Правду и красоту сложнее всего определить. Уф! Очень сложно!
Небезызвестный Дэнуц с последней парты удумал захрюкать на уроке истории. Он такой трус, что, когда учитель спросил, кто это безобразничает, Дэнуц даже не встал, а совсем наоборот - молча нагнулся, притворился, будто завязывает шнурки на туфлях. Учитель повторил: "Кто?" И опять: "Кто?" И еще раз: "Кто?" Дэнуц покончил со шнурками и воззрился в потолок. Тогда ты встаешь и говоришь:
- Я.
- Неужели ты? - спрашивают тебя.
- Я безобразничал.
- Не может быть. На тебя это не похоже.
- Извините, пожалуйста. Сегодня я сплоховал.
- Садись. Я слишком хорошо тебя знаю.
- Простите, пожалуйста! Я хрюкал. Вернее говоря, кто-то в классе хрюкал, а если уж никто не признается, может, это я… Кто-то ведь виноват.
- Тебя устроит, если я запишу в классном журнале, что у тебя хромает дисциплина?
- Не устроит, но факт остается фактом. Вы же слышали хрюканье. Не в другом классе, а в нашем. У нас никто не признается. Кто-то ведь должен признаться.
- Хорошо, садись. Я доложу классной руководительнице о твоем поведении.
Урок кончается, и настает перемена. Настает перемена, к тебе подходит Дэнуц и трахает тебя по физиономии раз и два, да так, что у тебя до сих пор звон в ушах.
- Героя из себя корчишь? Славу на мне зарабатываешь? Иди жалуйся! Теперь у тебя есть причина накапать на меня. Иди и капай! Не пойдешь, еще получишь!
- Но-но, полегче! Не грози! Я тебе верну то, что получил. Верну при первом случае. А ябедничать не в моих привычках.
- Какой еще - первый случай?
- Тебе что, не терпится?
- Да.
- Сочувствую. Я могу терпеть, мне не к спеху. Сейчас у меня куча дел. Во-первых, мне еще предстоит разговор с классной руководительницей. Она меня отругает за то, что я хулиганил на уроке.
- Я хрюкал, а не ты!
- Теперь уже не имеет значения, кто. Инцидент исчерпан.
И вот звонок на урок. Математика, рисование, французский. Три урока, между ними две перемены. И на уроках и на переменах ты получаешь записки такого содержания: "Дэнуц - осел.
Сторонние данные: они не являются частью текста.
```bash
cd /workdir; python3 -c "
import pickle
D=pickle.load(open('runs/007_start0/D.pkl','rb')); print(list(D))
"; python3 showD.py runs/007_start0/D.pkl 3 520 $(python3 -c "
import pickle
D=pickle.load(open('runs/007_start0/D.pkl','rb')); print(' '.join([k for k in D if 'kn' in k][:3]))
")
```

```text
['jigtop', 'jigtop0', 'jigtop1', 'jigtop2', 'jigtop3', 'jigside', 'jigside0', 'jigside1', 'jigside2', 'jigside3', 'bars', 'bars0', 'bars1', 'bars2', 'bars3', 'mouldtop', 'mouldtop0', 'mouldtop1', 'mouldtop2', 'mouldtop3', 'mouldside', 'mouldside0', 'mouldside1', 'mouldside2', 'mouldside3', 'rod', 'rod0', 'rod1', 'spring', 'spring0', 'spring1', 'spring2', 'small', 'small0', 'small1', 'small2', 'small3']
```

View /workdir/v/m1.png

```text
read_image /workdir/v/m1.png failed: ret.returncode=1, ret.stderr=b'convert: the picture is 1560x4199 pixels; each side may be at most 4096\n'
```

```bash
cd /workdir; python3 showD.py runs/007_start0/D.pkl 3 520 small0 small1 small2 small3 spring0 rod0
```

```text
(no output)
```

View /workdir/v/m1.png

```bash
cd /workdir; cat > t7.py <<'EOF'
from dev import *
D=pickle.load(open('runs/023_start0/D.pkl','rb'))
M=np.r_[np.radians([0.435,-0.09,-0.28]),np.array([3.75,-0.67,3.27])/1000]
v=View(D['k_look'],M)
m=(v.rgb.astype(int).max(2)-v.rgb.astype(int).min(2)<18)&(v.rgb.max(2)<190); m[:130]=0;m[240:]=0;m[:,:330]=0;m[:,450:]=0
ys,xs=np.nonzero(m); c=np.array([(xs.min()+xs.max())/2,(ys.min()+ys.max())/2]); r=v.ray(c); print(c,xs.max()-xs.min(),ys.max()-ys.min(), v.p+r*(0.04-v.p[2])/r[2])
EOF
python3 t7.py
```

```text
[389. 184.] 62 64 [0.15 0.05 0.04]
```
Если классная руководительница устроит тебе разгон, мы встанем все и скажем, что ты тут ни при чем". Ты, конечно, на все записки отвечаешь решительным "Нет, не согласен!".
Начинается тот критический час - классного руководства, и никто тебя не ругает. Он мирно проходит, до звонка остается всего одна минута, и на этой минуте - вдруг неожиданность, совсем как в театре или, скорее, как на футболе, когда на девяностой минуте вколачивают ответный гол, и счет выравнивается. Кто-то встает с последней парты и что-то говорит, примерно, в таком духе, что в жизни случаются необдуманные поступки, бывают и сожаления; что человек иногда не отдает себе отчета и что в другой раз такое не повторится…
Но для классной руководительницы не это важно. Ее интересует вот что: почему человек признается с таким опозданием и кто побудил его признаться?
- Я не знаю… Может быть, потому, что Влад Костеску поступил благородно, - слышится с последней парты.